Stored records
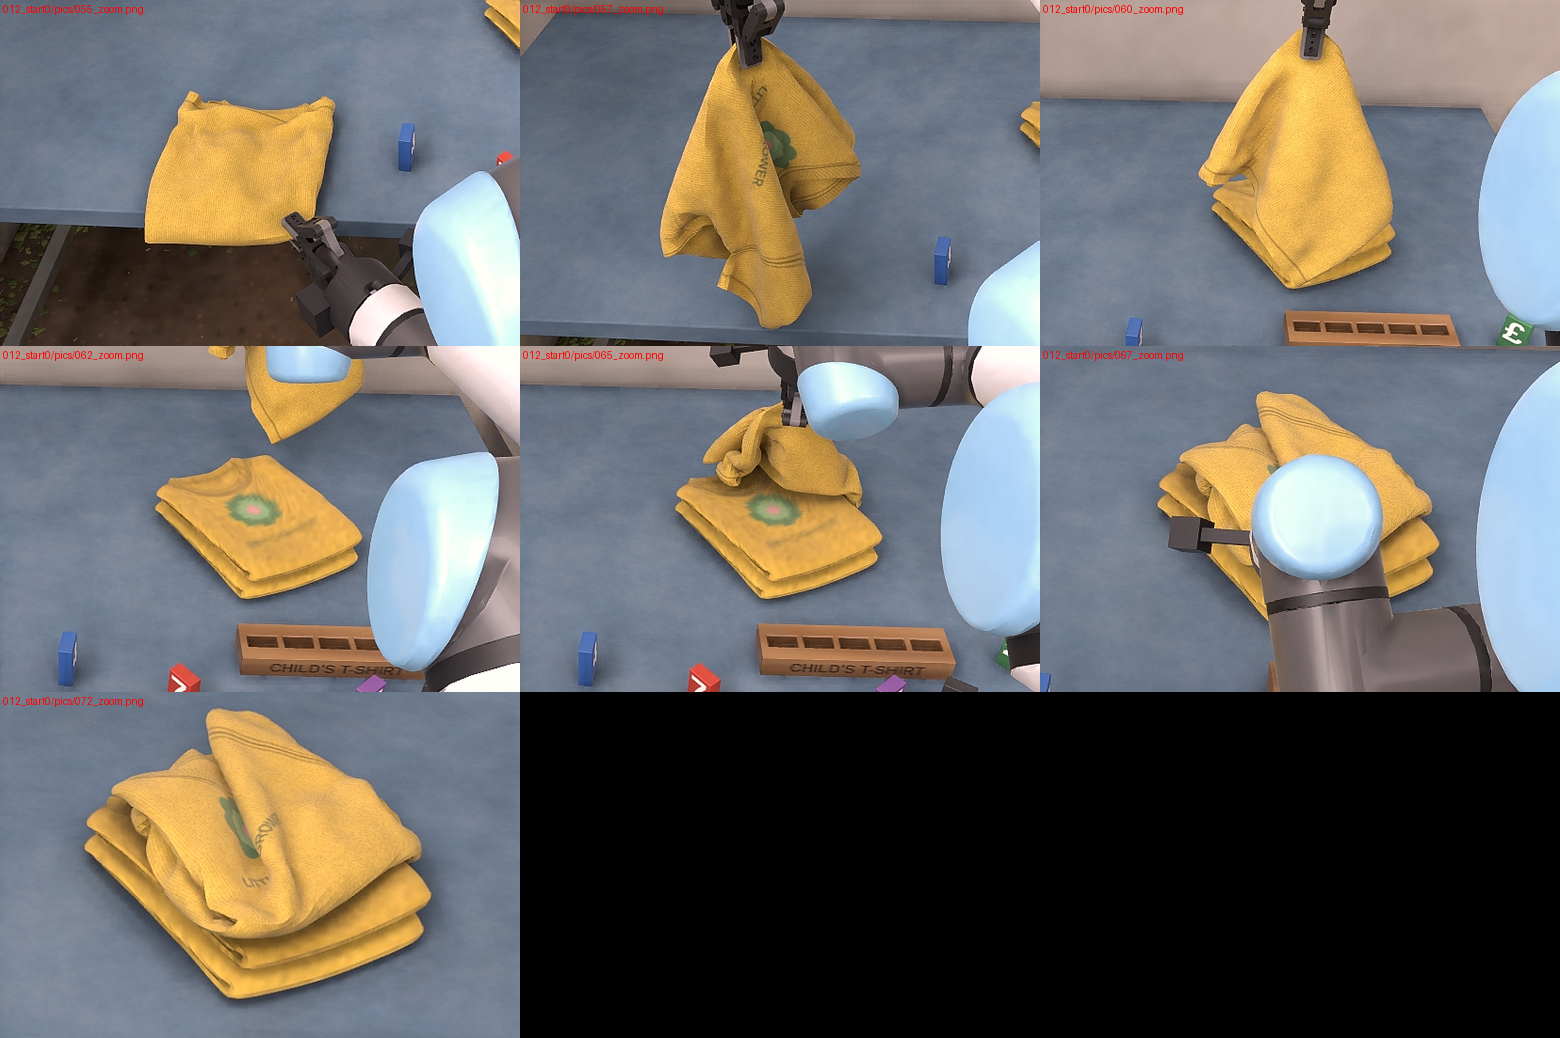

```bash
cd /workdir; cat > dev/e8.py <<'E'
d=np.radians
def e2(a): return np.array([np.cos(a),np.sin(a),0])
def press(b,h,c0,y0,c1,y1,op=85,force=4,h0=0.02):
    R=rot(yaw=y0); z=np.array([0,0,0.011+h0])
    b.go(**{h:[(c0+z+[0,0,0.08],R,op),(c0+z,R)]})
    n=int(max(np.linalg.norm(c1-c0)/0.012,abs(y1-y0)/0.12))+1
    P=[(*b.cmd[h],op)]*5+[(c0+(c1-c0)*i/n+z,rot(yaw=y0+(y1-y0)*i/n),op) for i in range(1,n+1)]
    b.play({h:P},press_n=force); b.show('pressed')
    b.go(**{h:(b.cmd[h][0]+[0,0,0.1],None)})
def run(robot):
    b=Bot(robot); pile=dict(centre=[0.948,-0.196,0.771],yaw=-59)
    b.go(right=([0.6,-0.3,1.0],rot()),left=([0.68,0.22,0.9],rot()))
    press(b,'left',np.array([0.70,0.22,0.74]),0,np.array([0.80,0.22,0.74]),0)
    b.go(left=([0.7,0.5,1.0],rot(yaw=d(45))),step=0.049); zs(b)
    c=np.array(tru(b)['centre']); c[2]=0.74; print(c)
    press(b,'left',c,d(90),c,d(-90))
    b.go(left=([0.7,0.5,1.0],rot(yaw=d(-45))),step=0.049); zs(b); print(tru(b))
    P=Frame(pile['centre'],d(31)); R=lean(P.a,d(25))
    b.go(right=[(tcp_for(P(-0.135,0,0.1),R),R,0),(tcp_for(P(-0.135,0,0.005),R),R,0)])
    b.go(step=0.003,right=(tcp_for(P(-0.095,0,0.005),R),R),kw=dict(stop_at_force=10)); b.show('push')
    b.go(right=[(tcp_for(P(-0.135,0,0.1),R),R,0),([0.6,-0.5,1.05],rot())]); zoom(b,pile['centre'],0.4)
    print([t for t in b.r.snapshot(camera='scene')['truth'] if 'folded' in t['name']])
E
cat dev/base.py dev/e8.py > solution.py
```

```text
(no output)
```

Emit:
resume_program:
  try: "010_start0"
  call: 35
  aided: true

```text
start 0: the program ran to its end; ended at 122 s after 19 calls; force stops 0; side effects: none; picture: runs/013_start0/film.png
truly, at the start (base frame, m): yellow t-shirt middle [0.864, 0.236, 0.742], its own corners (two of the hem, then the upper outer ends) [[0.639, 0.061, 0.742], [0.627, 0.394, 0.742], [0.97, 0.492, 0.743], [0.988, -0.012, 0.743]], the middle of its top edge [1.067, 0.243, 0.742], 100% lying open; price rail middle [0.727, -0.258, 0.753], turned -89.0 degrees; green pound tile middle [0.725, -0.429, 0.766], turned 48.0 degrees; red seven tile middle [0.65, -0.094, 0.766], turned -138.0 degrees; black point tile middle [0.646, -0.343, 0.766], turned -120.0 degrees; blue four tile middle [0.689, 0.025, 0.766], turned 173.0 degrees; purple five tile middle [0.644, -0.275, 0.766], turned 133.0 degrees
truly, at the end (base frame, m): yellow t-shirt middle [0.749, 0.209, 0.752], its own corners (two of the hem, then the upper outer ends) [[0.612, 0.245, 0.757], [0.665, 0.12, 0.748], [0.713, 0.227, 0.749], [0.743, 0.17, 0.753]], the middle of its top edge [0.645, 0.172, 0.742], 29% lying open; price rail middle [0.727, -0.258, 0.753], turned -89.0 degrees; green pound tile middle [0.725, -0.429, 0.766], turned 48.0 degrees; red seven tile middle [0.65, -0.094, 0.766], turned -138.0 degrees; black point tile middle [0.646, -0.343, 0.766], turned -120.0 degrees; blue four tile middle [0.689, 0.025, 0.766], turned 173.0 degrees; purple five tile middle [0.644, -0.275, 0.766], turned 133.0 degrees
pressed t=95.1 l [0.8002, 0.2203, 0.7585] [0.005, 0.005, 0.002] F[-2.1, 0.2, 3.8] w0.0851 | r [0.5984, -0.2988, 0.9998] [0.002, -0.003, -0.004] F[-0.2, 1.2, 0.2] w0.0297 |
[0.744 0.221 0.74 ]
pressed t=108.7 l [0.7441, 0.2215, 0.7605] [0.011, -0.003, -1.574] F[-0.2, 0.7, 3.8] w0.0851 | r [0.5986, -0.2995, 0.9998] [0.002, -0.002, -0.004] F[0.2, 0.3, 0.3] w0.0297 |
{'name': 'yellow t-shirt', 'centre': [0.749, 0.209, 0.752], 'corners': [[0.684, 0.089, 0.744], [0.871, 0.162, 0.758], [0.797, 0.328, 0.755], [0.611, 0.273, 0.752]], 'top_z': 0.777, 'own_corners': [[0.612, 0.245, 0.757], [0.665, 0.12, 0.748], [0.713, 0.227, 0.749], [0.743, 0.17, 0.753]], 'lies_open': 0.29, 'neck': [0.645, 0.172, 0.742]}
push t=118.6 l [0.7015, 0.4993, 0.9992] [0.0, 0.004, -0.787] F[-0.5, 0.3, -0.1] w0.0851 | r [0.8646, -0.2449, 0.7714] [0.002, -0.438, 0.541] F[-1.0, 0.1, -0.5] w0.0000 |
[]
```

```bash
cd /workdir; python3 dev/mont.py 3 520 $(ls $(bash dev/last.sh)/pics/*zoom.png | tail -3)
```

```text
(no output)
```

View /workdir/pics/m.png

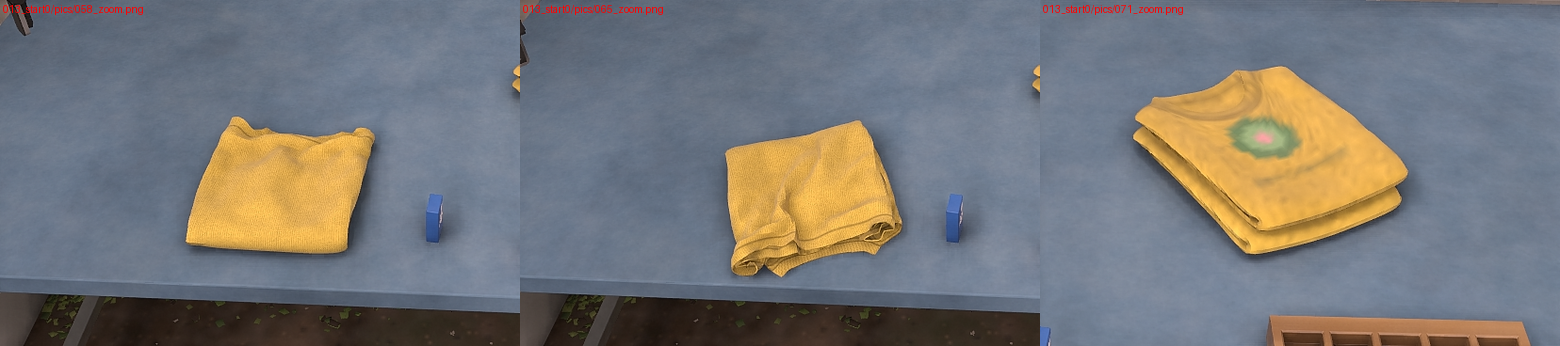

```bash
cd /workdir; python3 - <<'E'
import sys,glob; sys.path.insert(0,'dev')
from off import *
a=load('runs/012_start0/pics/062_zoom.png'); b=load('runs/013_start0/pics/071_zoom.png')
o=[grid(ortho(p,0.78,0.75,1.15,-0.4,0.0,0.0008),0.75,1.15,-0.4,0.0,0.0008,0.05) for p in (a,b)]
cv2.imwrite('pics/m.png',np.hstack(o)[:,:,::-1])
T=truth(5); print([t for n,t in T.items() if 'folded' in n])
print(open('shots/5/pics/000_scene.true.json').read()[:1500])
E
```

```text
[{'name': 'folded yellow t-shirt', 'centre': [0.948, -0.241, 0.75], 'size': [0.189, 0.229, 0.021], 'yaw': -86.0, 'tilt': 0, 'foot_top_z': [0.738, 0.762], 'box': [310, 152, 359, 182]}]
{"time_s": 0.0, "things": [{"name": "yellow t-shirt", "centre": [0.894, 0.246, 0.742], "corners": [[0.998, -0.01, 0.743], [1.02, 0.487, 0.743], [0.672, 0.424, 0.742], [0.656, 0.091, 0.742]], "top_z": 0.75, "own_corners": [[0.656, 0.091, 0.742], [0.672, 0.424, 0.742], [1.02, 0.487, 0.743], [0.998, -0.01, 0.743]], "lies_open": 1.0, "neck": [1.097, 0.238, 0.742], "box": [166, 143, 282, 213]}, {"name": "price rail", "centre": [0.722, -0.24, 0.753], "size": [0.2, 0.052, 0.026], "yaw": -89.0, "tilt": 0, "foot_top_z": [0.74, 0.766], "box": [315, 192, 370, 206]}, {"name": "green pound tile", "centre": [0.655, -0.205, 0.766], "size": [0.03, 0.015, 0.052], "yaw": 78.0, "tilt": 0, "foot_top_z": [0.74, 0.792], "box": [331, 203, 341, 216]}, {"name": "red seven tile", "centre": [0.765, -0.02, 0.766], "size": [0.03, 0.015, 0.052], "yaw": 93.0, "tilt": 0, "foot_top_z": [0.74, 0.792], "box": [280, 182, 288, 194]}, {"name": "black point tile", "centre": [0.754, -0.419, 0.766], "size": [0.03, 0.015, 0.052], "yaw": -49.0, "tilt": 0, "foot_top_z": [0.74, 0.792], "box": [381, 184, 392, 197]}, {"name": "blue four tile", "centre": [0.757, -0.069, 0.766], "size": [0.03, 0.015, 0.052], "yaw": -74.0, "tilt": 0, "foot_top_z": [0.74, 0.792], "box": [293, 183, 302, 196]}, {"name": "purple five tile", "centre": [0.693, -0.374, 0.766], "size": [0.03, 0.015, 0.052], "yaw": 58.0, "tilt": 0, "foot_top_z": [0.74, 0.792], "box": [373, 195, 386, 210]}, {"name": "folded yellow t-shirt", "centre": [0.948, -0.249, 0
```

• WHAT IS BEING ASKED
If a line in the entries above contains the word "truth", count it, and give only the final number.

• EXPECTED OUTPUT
2